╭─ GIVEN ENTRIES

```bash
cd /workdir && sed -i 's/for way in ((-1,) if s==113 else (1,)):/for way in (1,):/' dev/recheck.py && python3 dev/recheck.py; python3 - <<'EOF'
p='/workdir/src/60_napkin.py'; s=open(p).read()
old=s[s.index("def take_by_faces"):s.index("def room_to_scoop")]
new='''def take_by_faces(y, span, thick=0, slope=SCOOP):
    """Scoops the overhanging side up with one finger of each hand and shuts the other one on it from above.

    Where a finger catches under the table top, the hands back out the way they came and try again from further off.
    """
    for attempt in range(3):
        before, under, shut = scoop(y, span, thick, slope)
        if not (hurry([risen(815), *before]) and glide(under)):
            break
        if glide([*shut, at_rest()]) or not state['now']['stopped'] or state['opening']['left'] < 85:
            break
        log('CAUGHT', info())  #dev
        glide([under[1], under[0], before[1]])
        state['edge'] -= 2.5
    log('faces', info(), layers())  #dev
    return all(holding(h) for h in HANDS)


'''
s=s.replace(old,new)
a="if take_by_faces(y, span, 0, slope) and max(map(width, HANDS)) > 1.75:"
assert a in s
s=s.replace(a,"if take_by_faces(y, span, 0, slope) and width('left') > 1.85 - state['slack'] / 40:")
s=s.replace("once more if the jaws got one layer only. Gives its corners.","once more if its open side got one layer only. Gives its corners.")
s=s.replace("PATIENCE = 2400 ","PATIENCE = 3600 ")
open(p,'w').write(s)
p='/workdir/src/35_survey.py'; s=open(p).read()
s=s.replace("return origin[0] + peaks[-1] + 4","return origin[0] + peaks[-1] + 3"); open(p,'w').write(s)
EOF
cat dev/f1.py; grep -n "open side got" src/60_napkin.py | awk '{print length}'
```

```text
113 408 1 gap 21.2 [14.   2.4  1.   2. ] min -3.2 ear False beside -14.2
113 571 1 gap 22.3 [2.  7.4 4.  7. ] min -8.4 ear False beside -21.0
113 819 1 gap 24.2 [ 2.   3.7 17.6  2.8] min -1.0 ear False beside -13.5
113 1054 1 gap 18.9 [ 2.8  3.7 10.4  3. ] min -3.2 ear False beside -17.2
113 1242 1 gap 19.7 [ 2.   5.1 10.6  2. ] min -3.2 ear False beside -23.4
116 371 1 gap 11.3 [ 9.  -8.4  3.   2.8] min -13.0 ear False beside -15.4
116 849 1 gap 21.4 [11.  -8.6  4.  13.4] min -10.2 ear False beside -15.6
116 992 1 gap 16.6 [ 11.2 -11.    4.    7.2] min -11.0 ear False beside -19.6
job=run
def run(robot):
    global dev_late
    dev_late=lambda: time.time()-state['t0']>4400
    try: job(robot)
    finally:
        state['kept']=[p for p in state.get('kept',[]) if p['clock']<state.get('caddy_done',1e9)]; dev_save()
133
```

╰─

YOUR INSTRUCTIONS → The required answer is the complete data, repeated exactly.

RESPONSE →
```bash
cd /workdir && sed -i 's/for way in ((-1,) if s==113 else (1,)):/for way in (1,):/' dev/recheck.py && python3 dev/recheck.py; python3 - <<'EOF'
p='/workdir/src/60_napkin.py'; s=open(p).read()
old=s[s.index("def take_by_faces"):s.index("def room_to_scoop")]
new='''def take_by_faces(y, span, thick=0, slope=SCOOP):
    """Scoops the overhanging side up with one finger of each hand and shuts the other one on it from above.

    Where a finger catches under the table top, the hands back out the way they came and try again from further off.
    """
    for attempt in range(3):
        before, under, shut = scoop(y, span, thick, slope)
        if not (hurry([risen(815), *before]) and glide(under)):
            break
        if glide([*shut, at_rest()]) or not state['now']['stopped'] or state['opening']['left'] < 85:
            break
        log('CAUGHT', info())  #dev
        glide([under[1], under[0], before[1]])
        state['edge'] -= 2.5
    log('faces', info(), layers())  #dev
    return all(holding(h) for h in HANDS)


'''
s=s.replace(old,new)
a="if take_by_faces(y, span, 0, slope) and max(map(width, HANDS)) > 1.75:"
assert a in s
s=s.replace(a,"if take_by_faces(y, span, 0, slope) and width('left') > 1.85 - state['slack'] / 40:")
s=s.replace("once more if the jaws got one layer only. Gives its corners.","once more if its open side got one layer only. Gives its corners.")
s=s.replace("PATIENCE = 2400 ","PATIENCE = 3600 ")
open(p,'w').write(s)
p='/workdir/src/35_survey.py'; s=open(p).read()
s=s.replace("return origin[0] + peaks[-1] + 4","return origin[0] + peaks[-1] + 3"); open(p,'w').write(s)
EOF
cat dev/f1.py; grep -n "open side got" src/60_napkin.py | awk '{print length}'
```

```text
113 408 1 gap 21.2 [14.   2.4  1.   2. ] min -3.2 ear False beside -14.2
113 571 1 gap 22.3 [2.  7.4 4.  7. ] min -8.4 ear False beside -21.0
113 819 1 gap 24.2 [ 2.   3.7 17.6  2.8] min -1.0 ear False beside -13.5
113 1054 1 gap 18.9 [ 2.8  3.7 10.4  3. ] min -3.2 ear False beside -17.2
113 1242 1 gap 19.7 [ 2.   5.1 10.6  2. ] min -3.2 ear False beside -23.4
116 371 1 gap 11.3 [ 9.  -8.4  3.   2.8] min -13.0 ear False beside -15.4
116 849 1 gap 21.4 [11.  -8.6  4.  13.4] min -10.2 ear False beside -15.6
116 992 1 gap 16.6 [ 11.2 -11.    4.    7.2] min -11.0 ear False beside -19.6
job=run
def run(robot):
    global dev_late
    dev_late=lambda: time.time()-state['t0']>4400
    try: job(robot)
    finally:
        state['kept']=[p for p in state.get('kept',[]) if p['clock']<state.get('caddy_done',1e9)]; dev_save()
133
```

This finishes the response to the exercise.